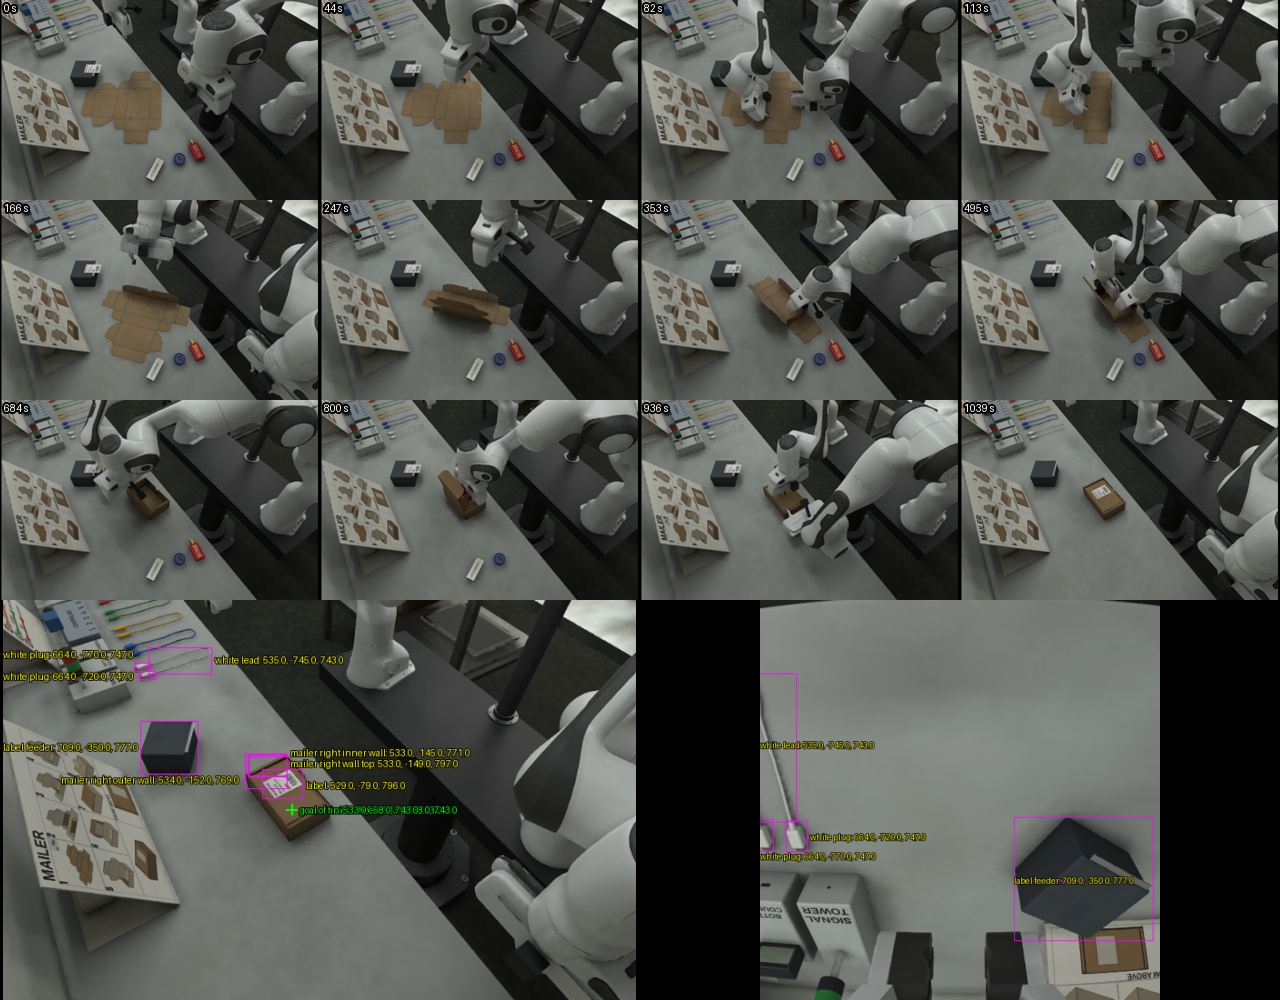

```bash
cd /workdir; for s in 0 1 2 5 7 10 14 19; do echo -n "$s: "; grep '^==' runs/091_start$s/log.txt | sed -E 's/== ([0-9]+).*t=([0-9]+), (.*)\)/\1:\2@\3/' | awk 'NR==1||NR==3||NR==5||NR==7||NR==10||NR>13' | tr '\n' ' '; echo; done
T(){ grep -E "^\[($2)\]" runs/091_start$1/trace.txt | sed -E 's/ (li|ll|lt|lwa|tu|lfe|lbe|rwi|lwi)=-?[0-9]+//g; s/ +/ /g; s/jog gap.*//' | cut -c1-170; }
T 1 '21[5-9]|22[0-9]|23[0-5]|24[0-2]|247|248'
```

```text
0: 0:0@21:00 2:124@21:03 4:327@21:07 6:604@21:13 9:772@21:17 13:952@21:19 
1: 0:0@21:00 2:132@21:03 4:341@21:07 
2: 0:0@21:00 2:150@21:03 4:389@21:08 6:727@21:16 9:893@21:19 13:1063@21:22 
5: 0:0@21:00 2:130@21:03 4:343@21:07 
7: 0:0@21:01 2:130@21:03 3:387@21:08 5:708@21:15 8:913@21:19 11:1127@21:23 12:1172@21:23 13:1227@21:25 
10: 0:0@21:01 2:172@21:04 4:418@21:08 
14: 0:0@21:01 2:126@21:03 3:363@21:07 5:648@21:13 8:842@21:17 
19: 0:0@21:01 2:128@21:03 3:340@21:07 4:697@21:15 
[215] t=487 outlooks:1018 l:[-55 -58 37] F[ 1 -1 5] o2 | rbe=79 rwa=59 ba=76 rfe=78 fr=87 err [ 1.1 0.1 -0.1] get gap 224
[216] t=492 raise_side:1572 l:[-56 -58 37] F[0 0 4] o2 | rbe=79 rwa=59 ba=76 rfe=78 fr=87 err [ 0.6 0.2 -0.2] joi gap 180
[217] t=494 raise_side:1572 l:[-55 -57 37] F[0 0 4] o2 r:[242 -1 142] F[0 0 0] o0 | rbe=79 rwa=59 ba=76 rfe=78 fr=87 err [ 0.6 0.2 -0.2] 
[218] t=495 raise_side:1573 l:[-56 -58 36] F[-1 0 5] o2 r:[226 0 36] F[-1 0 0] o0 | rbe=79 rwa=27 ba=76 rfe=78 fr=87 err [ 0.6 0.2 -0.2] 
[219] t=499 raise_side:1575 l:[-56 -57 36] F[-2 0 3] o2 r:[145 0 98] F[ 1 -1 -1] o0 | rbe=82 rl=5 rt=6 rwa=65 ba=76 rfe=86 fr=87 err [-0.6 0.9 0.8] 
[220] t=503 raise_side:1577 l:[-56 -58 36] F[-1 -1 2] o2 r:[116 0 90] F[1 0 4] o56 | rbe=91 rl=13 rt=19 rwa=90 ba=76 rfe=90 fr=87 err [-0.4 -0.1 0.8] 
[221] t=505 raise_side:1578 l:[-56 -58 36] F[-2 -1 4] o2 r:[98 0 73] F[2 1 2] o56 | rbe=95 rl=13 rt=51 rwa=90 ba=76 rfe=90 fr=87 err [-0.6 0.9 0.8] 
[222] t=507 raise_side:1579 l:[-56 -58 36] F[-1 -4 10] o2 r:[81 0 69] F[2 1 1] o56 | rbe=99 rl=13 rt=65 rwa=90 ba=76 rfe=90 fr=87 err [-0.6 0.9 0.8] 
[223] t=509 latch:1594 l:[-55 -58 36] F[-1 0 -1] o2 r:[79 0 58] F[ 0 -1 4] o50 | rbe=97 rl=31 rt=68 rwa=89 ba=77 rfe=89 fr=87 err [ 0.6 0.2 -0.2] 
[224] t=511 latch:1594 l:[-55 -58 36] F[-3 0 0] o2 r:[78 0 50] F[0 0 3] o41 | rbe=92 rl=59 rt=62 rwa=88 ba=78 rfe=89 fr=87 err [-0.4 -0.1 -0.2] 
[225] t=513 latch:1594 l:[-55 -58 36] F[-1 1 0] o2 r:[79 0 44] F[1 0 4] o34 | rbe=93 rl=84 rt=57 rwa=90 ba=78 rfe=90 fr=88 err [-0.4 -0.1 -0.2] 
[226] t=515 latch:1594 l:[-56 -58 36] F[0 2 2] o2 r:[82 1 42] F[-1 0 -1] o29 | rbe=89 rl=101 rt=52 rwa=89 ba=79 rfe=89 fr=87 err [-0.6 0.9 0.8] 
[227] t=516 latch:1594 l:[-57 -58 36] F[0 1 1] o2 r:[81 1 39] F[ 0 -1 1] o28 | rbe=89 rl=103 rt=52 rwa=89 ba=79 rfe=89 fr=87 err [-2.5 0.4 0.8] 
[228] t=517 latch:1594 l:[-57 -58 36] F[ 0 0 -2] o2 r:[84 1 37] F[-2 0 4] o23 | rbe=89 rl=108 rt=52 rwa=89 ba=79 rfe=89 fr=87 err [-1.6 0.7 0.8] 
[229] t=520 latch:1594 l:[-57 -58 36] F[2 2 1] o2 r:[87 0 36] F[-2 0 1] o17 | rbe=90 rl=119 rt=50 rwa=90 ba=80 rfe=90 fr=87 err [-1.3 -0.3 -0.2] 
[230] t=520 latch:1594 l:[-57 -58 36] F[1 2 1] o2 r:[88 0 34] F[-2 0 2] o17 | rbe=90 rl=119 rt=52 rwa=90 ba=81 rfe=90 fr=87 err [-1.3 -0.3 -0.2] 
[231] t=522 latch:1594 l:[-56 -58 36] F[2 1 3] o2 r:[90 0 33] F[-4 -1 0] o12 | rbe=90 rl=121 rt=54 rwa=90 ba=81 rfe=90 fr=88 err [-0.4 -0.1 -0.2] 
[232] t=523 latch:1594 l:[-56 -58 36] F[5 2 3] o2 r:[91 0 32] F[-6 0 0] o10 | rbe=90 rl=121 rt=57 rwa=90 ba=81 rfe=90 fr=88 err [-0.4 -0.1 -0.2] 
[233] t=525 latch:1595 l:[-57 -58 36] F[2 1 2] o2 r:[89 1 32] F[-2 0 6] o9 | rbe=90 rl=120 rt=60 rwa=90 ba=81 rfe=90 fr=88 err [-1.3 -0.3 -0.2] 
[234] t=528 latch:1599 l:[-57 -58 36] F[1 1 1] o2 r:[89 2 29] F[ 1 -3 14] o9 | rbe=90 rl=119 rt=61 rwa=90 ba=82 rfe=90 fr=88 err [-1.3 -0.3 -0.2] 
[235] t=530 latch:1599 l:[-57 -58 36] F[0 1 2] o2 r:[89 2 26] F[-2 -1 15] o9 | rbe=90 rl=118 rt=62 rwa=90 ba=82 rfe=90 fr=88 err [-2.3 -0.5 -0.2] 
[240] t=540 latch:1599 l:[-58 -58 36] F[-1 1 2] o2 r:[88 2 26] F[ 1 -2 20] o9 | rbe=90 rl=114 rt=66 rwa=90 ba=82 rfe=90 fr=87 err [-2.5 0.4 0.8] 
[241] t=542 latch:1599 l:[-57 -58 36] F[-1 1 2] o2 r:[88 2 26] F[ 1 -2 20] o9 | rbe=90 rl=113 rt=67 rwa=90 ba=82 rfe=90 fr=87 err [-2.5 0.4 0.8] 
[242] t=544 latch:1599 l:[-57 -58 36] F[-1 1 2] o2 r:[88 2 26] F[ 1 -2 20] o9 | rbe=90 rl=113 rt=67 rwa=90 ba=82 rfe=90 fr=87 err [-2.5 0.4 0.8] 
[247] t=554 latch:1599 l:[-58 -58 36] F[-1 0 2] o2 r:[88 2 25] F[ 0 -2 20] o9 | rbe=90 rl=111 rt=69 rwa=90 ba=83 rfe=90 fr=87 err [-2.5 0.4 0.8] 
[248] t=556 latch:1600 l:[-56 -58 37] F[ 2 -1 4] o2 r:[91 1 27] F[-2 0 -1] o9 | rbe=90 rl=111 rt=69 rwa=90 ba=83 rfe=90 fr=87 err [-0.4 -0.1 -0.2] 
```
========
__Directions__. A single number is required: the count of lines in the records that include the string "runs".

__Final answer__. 2